Far right marks 65th anniversary of Dresden bombing; counter demonstrations expected

By AP
Saturday, February 13, 2010

Protests on Dresden bombing anniversary

DRESDEN, Germany — Thousands of neo-Nazis and their opponents protested Saturday in the eastern German city of Dresden on the 65th anniversary of the deadly Allied bombing at the end of World War II.

Heavy security was in place to prevent clashes between the two groups, with five police helicopters flying overhead to monitor the crowds. Though some stones and snowballs were thrown, police said so far the two sides have largely been kept separate.

Far-right organizers have characterized the event as a “mourning march” — and mainstream political parties and civic groups were equally determined to protest far-right attempts to exploit the city’s painful history.

Leaders of Germany’s far-right fringe have caused outrage in the past by comparing the bombing of Dresden to the Holocaust.

Mayor Helma Orosz said she hoped thousands would join a human chain symbolically protecting the restored city center from neo-Nazis, after the city mounted an unsuccessful legal challenge to block the far-right march.

Police braced for up to 7,000 far-right supporters from Germany and other European countries but so far only 1,300 had arrived, police spokesman Thomas Geithner said.

“The most important task for us is to keep both blocks separated and not to allow them any contact,” Geithner said.

About 2,000 left-wing counter-demonstrators gathered a few hundred yards (meters) away, with many trying to block roads to prevent far-right supporters from reaching their assembly point.

Karolin Hanebuth, 20, came from Hannover in western Germany to counter the far-right protest.

“Fascism is not an opinion, it is a crime,” she told The Associated Press.

The far right is marginal in Germany and has no seats in the national parliament.
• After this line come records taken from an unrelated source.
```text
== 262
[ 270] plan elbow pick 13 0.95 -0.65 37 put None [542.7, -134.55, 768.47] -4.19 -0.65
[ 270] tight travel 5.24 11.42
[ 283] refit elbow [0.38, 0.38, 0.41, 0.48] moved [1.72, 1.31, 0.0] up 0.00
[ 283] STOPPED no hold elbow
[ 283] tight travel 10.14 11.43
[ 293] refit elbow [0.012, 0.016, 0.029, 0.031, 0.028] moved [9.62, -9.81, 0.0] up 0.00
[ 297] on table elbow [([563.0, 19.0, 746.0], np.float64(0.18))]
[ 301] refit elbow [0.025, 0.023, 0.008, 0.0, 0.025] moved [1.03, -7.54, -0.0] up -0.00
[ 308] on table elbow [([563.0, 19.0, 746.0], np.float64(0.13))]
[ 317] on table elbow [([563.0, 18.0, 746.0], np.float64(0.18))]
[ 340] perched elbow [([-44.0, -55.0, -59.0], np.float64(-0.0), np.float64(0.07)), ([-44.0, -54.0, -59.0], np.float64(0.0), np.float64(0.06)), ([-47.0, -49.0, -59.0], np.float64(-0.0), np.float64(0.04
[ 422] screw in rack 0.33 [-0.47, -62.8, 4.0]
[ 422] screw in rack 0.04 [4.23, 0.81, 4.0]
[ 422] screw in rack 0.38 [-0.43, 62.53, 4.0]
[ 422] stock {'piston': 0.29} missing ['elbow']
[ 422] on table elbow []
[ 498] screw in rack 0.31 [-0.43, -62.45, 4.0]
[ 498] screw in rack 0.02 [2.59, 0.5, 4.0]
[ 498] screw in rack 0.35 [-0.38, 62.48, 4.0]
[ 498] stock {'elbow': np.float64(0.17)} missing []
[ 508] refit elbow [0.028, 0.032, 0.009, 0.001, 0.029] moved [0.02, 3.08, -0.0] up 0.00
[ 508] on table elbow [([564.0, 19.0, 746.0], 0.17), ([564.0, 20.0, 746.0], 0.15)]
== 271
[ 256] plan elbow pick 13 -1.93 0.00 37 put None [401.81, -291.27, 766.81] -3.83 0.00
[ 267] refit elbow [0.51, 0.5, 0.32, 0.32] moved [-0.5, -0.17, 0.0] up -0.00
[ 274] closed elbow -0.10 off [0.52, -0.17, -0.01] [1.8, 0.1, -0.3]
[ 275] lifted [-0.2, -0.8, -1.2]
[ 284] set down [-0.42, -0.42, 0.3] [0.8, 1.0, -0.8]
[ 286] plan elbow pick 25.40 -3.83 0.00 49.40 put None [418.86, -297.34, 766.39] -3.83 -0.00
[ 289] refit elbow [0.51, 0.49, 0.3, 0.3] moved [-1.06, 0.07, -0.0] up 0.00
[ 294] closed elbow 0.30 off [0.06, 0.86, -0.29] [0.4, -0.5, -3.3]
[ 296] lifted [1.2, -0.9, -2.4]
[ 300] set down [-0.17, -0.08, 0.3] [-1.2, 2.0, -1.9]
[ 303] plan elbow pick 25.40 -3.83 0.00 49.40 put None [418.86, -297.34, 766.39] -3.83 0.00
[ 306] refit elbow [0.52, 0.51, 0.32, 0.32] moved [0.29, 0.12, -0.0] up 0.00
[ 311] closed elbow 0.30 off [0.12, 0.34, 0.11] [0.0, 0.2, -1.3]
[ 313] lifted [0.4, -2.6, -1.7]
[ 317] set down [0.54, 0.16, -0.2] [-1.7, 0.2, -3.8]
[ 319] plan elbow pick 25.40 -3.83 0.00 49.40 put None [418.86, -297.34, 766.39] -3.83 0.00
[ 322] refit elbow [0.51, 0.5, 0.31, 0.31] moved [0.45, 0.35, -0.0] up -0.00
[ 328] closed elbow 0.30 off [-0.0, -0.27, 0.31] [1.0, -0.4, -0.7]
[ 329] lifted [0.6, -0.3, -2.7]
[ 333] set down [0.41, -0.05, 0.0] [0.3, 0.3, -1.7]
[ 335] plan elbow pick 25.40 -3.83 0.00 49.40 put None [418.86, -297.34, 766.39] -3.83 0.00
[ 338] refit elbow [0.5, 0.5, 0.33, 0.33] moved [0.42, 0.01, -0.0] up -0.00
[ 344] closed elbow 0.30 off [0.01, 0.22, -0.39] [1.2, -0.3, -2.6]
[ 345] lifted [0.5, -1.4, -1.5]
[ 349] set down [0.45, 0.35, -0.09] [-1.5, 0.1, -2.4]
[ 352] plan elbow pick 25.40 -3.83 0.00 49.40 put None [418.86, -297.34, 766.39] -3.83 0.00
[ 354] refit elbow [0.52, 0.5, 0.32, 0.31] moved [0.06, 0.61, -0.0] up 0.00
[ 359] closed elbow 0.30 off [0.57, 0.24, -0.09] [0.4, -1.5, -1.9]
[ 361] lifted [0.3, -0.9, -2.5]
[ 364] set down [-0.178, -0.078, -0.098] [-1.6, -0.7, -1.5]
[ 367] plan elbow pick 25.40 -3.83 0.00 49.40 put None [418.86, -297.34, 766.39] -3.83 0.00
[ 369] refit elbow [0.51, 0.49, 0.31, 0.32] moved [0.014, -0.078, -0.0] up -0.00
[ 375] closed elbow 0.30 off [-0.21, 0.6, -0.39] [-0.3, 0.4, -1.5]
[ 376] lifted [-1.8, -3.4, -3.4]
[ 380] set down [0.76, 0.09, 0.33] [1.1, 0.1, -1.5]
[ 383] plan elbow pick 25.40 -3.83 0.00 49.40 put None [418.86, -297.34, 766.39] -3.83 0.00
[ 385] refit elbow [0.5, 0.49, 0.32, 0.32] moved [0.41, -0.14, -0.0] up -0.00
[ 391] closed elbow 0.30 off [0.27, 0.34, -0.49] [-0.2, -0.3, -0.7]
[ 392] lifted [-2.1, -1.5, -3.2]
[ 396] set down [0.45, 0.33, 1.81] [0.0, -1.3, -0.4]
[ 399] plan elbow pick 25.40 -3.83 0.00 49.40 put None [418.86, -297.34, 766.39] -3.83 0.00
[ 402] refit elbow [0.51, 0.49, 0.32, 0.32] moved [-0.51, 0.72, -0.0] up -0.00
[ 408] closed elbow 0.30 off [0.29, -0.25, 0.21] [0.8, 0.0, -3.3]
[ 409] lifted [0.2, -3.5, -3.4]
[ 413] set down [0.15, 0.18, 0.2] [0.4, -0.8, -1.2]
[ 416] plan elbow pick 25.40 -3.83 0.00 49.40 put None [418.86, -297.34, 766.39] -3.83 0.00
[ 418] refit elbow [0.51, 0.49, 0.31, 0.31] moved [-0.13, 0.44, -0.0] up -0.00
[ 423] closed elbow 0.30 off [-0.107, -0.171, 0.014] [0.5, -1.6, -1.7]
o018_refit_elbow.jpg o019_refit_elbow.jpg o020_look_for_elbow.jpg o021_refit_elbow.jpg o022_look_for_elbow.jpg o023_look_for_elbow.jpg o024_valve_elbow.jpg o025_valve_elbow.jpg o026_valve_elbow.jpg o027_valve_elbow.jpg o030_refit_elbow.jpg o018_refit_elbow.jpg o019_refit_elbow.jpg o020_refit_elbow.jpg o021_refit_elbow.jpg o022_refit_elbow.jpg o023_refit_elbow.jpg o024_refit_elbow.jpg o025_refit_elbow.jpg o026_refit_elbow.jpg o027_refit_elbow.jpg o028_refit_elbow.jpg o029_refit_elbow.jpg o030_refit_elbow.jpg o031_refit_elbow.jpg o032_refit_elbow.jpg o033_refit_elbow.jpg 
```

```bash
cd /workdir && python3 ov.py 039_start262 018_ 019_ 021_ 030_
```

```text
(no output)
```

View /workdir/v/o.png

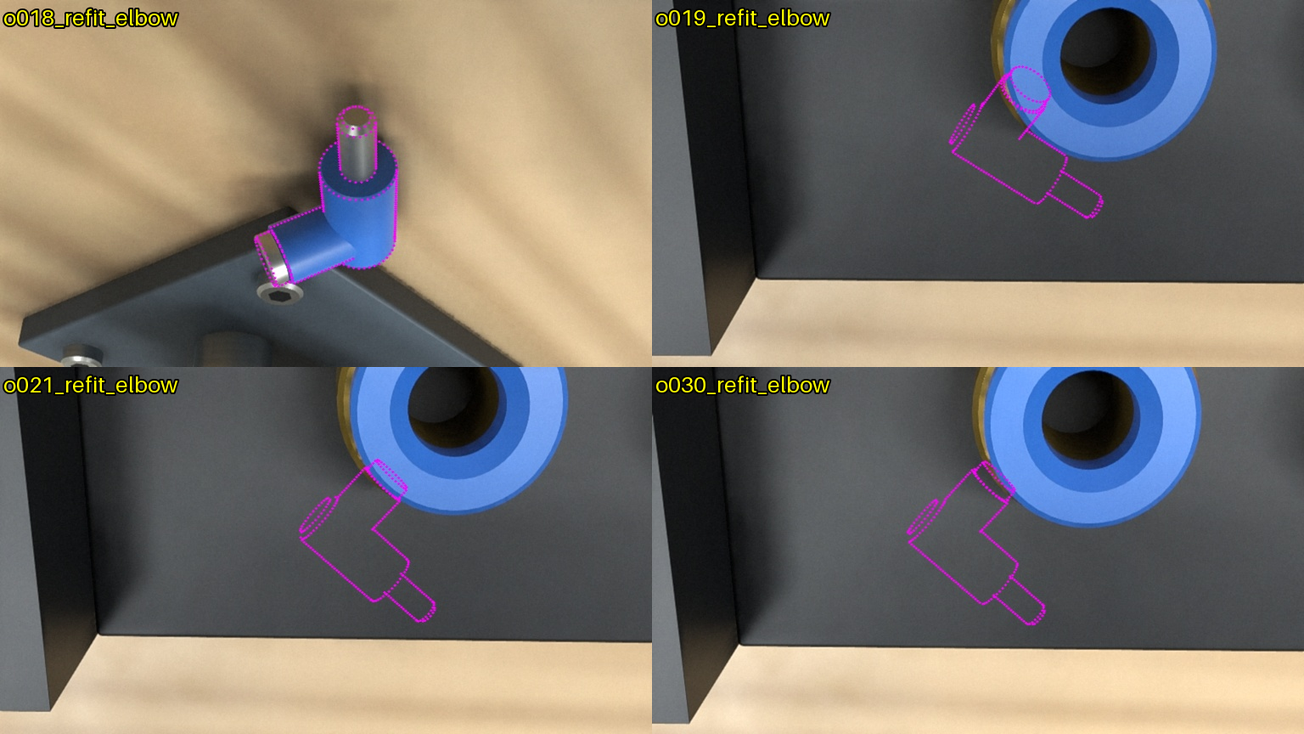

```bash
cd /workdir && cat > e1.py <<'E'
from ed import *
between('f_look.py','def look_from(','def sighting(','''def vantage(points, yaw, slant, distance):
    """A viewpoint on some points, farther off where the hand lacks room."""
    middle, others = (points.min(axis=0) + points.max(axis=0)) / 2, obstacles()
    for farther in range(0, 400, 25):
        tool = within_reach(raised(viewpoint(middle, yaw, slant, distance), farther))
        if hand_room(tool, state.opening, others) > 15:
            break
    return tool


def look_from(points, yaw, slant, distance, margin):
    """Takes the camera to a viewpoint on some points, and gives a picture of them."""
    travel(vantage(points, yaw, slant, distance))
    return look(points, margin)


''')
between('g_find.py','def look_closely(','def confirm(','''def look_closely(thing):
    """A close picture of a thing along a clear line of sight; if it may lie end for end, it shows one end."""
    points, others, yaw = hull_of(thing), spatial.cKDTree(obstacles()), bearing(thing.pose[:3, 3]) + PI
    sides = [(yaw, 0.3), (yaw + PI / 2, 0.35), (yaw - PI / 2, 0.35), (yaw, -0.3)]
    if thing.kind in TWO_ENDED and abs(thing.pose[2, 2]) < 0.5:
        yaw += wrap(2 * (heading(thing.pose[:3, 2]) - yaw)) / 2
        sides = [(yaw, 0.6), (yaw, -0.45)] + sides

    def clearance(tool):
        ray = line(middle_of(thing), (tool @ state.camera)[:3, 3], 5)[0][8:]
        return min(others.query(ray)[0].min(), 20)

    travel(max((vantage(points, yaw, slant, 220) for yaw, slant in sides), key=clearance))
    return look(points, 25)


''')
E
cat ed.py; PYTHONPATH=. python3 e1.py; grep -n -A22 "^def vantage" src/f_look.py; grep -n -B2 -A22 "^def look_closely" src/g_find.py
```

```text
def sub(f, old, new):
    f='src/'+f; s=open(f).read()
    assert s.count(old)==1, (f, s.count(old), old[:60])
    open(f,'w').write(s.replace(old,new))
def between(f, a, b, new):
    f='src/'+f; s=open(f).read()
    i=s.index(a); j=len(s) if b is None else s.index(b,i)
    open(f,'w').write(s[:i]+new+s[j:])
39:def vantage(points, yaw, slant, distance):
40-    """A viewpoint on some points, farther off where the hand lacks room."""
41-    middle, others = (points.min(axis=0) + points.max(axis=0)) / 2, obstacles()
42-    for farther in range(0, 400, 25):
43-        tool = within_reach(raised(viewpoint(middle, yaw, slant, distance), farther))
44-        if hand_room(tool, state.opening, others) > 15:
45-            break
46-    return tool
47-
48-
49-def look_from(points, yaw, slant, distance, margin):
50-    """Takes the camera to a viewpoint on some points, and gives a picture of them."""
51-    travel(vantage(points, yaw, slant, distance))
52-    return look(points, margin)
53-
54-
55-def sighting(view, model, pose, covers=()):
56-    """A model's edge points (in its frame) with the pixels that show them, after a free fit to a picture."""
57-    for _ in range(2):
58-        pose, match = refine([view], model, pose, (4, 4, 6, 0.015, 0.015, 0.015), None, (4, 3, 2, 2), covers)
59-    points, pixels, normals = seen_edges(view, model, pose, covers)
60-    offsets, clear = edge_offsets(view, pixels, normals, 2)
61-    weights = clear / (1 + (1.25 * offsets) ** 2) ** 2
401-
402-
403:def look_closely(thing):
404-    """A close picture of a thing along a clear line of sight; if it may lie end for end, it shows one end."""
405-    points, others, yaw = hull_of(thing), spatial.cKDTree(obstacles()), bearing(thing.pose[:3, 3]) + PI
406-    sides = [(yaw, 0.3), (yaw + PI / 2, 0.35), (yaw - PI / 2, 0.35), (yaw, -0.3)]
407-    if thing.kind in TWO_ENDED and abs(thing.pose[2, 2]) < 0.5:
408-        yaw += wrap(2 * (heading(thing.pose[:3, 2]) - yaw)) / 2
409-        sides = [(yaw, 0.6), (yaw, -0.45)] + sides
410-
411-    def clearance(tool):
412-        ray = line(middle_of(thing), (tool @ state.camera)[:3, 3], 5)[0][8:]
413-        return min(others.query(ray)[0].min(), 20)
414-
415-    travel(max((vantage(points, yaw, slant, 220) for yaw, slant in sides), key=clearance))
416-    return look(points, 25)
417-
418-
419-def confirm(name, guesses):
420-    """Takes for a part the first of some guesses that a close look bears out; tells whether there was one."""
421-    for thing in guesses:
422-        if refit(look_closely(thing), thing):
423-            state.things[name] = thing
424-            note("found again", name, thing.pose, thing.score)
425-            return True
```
However, Saxony, where Dresden is located, is one of two eastern German states where the far-right National Democratic Party has seats in the regional legislature.

Three successive waves of British and U.S. bombers on Feb. 13-14, 1945, set off firestorms and destroyed Dresden’s centuries-old baroque city center.

The total number of people killed in the Dresden bombing has long been uncertain. In 2008, a panel commissioned by state officials found that the firebombing killed no more than 25,000 people — far fewer than scholars’ previous estimates that ran as high as 135,000.

Dresden has been rebuilt painstakingly over the years. Its landmark domed Frauenkirche, or Church of Our Lady — for decades no more than a mound of rubble — reopened in 2005.